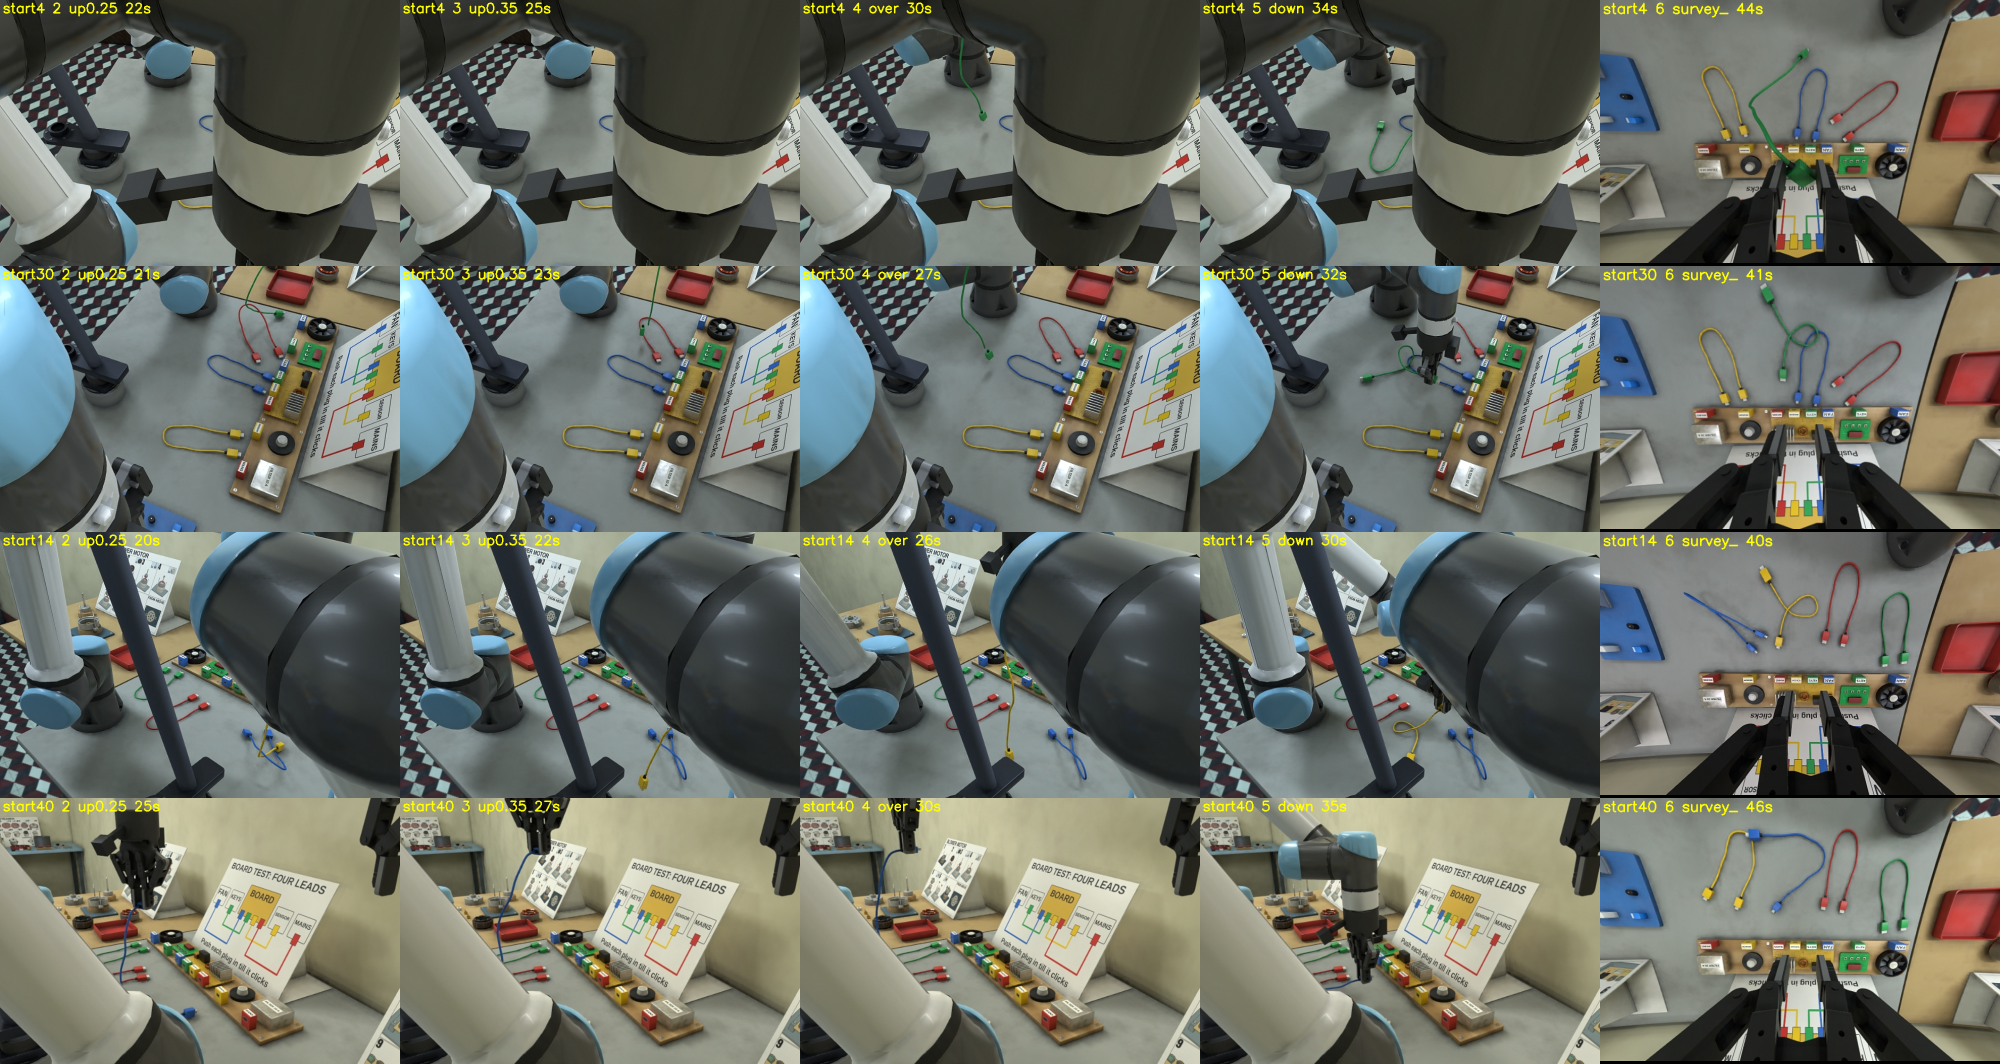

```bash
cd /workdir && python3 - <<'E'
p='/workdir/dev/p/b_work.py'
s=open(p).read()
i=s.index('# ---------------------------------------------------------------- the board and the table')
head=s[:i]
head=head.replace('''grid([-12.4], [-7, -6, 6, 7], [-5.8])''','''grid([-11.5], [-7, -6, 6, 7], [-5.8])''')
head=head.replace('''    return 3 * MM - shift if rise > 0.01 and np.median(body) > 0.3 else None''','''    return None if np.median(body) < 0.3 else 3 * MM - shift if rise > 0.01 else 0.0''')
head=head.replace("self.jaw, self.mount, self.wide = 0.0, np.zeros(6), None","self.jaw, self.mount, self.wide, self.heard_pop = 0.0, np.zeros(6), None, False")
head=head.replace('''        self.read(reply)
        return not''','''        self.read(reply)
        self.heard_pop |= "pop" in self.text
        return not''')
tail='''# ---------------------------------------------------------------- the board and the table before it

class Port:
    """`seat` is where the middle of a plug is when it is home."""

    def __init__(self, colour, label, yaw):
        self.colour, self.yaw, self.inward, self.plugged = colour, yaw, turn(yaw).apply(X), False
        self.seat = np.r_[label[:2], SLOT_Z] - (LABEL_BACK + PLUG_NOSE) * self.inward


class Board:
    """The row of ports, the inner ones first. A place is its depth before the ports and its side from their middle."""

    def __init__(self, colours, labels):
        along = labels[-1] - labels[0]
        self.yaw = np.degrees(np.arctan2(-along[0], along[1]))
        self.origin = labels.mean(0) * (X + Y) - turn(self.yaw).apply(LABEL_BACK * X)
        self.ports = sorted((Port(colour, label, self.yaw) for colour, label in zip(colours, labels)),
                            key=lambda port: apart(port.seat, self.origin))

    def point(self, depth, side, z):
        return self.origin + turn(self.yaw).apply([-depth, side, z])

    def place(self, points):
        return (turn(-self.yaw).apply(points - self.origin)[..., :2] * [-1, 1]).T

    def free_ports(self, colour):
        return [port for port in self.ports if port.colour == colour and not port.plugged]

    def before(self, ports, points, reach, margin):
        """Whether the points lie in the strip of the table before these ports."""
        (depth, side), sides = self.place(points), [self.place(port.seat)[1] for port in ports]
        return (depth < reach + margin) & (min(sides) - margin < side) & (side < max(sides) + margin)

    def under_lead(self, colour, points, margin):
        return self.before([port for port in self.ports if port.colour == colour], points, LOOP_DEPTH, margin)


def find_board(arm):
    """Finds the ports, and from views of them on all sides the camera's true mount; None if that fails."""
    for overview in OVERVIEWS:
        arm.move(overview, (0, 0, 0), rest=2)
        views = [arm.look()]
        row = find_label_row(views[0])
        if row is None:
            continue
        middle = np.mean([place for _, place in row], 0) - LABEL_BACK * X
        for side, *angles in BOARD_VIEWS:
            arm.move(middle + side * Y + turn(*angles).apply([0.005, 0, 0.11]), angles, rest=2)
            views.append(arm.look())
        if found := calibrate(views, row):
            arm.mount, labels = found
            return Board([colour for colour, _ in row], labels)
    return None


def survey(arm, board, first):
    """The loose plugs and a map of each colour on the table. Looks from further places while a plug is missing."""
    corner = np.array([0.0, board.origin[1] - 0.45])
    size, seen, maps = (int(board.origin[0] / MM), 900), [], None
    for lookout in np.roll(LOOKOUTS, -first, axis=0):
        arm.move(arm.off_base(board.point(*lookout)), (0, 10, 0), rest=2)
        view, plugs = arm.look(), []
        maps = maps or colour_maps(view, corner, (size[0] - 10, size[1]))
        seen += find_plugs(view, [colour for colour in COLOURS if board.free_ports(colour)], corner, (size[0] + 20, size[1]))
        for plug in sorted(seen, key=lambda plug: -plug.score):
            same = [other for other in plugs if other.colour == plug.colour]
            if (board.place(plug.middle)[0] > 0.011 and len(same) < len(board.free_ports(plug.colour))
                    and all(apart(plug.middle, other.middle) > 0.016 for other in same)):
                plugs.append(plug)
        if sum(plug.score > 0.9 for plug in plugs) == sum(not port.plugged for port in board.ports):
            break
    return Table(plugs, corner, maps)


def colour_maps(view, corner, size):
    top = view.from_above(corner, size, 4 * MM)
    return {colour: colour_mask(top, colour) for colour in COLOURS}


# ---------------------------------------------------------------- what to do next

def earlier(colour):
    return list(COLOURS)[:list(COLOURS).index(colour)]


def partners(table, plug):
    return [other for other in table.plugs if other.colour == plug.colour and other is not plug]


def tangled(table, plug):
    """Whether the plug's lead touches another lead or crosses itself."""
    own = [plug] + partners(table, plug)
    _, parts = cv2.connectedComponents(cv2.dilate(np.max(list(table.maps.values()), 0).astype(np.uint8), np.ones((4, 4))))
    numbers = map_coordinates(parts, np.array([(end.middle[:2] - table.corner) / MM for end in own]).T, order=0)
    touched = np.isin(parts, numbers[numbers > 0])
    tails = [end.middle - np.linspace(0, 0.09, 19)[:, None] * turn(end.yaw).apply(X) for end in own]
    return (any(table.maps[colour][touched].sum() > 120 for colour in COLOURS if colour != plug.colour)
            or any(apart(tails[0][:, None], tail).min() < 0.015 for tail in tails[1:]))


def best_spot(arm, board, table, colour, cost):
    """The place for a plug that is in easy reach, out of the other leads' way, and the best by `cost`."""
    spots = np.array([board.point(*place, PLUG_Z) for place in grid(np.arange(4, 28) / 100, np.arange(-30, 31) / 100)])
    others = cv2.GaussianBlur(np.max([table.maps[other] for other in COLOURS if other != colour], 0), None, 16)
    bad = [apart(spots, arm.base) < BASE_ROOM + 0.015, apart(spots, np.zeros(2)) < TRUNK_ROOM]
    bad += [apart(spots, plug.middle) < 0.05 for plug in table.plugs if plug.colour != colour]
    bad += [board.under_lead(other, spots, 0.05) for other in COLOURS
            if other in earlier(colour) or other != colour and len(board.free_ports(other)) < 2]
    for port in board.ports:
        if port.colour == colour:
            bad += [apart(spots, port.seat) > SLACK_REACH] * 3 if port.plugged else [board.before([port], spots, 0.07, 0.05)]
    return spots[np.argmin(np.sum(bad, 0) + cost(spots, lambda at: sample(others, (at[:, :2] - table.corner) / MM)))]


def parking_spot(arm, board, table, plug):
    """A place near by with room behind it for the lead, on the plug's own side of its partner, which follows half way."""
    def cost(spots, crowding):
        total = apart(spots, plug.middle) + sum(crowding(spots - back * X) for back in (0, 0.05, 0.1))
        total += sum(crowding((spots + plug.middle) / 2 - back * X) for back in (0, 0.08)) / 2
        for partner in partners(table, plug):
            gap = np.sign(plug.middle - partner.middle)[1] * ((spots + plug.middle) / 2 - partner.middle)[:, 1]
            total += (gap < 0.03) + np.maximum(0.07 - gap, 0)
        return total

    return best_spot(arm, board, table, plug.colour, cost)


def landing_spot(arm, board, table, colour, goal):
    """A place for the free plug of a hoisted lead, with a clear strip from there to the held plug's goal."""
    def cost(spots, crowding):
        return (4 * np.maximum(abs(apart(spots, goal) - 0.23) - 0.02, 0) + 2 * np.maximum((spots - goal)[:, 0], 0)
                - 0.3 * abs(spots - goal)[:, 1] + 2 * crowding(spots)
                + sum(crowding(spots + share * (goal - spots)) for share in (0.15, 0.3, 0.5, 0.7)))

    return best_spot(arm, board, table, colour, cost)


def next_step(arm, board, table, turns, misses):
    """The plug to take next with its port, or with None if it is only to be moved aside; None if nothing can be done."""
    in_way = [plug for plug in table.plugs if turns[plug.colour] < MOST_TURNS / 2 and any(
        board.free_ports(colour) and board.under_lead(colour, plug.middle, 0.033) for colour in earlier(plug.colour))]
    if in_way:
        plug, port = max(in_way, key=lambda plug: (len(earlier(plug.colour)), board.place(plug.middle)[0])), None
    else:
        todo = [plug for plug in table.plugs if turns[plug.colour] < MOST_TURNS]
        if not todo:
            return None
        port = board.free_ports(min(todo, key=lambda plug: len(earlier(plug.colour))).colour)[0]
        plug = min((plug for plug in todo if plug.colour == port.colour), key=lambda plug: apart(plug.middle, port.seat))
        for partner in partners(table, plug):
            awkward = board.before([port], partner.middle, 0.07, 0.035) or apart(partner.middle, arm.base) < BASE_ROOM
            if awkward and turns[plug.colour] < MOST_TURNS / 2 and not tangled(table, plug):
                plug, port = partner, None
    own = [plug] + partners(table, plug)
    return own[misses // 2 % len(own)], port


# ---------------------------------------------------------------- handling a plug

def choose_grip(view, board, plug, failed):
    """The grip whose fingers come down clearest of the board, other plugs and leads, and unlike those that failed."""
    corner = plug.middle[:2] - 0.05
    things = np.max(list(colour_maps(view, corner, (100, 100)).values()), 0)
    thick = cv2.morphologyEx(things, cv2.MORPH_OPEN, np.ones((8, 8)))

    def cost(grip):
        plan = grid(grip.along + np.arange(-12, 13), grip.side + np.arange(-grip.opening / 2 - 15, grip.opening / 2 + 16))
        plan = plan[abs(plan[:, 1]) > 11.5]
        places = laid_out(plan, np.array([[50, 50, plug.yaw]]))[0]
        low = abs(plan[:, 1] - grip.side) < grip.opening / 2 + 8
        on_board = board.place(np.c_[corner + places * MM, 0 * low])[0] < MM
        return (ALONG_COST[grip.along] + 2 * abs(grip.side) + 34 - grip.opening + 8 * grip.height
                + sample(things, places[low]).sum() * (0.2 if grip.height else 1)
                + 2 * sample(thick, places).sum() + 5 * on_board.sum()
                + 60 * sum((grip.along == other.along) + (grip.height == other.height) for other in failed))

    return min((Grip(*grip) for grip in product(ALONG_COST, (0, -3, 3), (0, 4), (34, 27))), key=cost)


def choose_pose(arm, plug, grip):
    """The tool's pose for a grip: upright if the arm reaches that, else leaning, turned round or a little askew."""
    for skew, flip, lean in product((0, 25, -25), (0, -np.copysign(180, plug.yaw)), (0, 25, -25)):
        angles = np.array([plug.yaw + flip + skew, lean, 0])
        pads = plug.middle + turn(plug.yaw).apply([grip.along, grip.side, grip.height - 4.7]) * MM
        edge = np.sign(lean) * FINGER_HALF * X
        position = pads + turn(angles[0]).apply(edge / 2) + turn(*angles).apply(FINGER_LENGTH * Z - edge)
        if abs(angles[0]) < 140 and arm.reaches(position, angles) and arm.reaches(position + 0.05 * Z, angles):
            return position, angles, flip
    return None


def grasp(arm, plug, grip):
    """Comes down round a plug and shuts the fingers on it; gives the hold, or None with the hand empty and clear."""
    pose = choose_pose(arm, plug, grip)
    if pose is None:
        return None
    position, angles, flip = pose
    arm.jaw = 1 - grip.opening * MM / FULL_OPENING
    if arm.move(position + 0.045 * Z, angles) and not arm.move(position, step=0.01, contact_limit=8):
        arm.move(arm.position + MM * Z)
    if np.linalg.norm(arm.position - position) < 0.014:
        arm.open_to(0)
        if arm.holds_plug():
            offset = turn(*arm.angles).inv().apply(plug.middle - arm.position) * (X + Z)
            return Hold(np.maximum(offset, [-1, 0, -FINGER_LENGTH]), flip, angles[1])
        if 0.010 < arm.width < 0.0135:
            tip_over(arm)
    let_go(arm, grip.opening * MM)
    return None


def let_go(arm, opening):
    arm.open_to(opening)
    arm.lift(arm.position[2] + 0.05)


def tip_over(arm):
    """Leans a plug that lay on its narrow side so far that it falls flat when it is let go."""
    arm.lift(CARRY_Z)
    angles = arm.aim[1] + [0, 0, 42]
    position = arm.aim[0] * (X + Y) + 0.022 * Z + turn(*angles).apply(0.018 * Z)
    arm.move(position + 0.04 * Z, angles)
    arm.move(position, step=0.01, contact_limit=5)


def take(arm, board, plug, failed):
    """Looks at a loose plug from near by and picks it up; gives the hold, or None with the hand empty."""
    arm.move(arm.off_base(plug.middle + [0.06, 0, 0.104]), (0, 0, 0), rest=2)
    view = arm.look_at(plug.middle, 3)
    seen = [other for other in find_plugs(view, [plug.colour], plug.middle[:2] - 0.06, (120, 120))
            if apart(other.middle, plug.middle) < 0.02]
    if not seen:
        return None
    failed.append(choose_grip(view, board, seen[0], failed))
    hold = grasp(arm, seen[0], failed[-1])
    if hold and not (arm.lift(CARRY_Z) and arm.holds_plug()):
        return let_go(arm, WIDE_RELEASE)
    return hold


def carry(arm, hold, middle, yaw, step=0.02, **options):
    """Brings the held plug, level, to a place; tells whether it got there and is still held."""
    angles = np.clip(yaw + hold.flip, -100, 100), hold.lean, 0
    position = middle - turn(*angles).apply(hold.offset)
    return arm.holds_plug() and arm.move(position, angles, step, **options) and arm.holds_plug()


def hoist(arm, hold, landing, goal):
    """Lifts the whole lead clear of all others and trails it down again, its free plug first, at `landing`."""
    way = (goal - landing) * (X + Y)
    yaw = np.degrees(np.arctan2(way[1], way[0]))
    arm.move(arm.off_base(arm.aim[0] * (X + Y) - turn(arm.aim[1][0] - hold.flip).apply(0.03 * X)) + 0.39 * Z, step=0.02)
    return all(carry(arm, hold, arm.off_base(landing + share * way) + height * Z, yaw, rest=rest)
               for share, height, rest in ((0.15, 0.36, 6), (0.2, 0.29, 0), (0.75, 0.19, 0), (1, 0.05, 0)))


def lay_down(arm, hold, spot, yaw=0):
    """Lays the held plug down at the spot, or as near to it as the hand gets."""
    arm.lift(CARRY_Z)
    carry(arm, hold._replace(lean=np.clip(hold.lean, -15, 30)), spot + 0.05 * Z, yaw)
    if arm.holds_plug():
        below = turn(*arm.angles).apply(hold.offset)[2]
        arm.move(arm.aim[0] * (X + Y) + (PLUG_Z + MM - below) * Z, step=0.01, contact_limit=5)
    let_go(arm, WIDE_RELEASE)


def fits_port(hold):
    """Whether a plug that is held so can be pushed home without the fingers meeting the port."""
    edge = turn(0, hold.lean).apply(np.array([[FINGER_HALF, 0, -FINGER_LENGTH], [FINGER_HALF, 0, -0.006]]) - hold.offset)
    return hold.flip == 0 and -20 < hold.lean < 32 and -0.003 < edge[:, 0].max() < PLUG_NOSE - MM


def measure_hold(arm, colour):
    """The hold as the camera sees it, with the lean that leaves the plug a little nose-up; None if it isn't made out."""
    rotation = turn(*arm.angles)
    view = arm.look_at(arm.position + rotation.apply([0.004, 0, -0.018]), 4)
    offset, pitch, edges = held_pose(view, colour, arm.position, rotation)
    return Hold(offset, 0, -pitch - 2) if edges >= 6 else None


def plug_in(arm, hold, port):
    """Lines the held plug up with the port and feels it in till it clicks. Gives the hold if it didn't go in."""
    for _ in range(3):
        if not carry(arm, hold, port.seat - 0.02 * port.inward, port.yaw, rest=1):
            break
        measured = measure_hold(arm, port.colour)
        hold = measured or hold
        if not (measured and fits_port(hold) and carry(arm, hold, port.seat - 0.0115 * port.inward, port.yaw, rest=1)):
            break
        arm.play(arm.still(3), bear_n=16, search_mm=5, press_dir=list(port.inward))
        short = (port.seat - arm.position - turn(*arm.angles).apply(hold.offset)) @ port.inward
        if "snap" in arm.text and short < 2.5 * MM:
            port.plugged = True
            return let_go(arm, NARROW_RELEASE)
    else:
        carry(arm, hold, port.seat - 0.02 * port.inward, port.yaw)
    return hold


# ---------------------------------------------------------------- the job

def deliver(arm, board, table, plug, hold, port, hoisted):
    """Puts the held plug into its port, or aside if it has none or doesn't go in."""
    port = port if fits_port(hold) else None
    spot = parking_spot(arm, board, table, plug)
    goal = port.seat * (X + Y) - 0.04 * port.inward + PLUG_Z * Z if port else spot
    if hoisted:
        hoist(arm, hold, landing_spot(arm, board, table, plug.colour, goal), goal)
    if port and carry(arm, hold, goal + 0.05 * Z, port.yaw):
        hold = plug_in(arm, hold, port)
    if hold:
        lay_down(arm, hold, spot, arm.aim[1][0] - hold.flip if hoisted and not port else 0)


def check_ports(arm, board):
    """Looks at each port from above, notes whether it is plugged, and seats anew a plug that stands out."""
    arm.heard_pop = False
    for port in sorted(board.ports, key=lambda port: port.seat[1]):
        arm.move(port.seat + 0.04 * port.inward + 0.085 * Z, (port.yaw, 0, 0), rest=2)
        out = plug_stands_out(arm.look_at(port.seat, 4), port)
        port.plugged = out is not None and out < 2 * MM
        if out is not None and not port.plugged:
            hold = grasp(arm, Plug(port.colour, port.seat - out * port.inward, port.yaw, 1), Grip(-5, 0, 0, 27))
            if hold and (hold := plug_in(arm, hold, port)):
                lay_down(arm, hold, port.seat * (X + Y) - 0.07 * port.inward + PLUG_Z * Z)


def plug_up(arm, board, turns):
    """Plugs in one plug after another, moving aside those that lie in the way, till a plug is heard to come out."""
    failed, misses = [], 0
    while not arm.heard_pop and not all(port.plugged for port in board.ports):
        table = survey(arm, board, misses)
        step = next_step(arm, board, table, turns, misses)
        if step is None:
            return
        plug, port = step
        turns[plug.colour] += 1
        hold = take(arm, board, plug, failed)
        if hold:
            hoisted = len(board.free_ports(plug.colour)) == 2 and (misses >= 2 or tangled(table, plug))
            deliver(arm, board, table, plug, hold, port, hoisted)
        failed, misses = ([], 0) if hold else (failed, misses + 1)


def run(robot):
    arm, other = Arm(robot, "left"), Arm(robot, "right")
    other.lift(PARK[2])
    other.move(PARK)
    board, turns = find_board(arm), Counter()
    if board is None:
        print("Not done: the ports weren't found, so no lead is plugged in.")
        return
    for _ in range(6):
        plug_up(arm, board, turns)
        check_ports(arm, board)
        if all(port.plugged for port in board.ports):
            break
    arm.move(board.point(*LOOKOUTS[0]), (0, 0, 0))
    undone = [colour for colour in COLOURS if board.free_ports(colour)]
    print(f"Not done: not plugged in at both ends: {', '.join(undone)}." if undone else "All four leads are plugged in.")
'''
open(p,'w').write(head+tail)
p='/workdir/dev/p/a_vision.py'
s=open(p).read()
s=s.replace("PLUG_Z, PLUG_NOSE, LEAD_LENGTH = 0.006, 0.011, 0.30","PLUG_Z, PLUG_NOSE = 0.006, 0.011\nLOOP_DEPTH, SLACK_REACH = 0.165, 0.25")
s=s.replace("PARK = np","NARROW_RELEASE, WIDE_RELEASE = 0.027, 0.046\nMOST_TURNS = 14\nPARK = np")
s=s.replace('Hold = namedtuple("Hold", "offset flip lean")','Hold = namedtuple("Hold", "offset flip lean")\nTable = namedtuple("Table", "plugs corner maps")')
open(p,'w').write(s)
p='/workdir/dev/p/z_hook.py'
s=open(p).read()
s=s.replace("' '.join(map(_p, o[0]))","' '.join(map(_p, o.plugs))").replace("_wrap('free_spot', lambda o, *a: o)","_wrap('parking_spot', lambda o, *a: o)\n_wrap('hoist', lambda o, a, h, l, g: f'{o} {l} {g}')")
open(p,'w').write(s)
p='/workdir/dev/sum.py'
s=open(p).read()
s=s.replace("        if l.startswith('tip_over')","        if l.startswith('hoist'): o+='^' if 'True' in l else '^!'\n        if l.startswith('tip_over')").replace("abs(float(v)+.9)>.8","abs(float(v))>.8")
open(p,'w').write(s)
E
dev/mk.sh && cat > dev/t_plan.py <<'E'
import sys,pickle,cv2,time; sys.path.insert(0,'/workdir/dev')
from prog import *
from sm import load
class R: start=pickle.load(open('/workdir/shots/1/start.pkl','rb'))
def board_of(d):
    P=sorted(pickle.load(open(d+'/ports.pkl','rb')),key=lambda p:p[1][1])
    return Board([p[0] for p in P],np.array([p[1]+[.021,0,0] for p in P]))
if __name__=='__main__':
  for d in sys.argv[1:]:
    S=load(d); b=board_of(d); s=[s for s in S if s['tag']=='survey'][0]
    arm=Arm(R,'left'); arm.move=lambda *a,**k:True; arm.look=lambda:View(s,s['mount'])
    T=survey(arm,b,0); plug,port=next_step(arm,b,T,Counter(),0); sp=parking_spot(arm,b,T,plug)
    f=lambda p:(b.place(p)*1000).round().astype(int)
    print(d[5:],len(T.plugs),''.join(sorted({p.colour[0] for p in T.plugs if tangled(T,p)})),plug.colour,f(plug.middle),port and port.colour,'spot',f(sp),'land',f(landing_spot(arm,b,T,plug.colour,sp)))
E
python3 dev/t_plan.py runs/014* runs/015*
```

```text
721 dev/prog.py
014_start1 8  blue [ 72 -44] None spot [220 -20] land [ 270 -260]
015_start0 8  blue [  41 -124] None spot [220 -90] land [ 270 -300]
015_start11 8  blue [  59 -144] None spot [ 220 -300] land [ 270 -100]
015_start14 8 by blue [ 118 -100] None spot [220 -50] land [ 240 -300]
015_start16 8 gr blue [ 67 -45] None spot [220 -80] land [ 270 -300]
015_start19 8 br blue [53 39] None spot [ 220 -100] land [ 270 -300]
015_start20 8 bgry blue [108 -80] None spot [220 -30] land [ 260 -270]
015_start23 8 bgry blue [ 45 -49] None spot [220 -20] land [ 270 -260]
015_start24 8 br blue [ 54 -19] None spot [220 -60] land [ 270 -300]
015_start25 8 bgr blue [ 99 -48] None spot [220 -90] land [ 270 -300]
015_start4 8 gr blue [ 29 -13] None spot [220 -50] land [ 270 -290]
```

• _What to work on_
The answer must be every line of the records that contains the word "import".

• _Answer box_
import sys,pickle,cv2,time; sys.path.insert(0,'/workdir/dev')
from prog import *
from sm import load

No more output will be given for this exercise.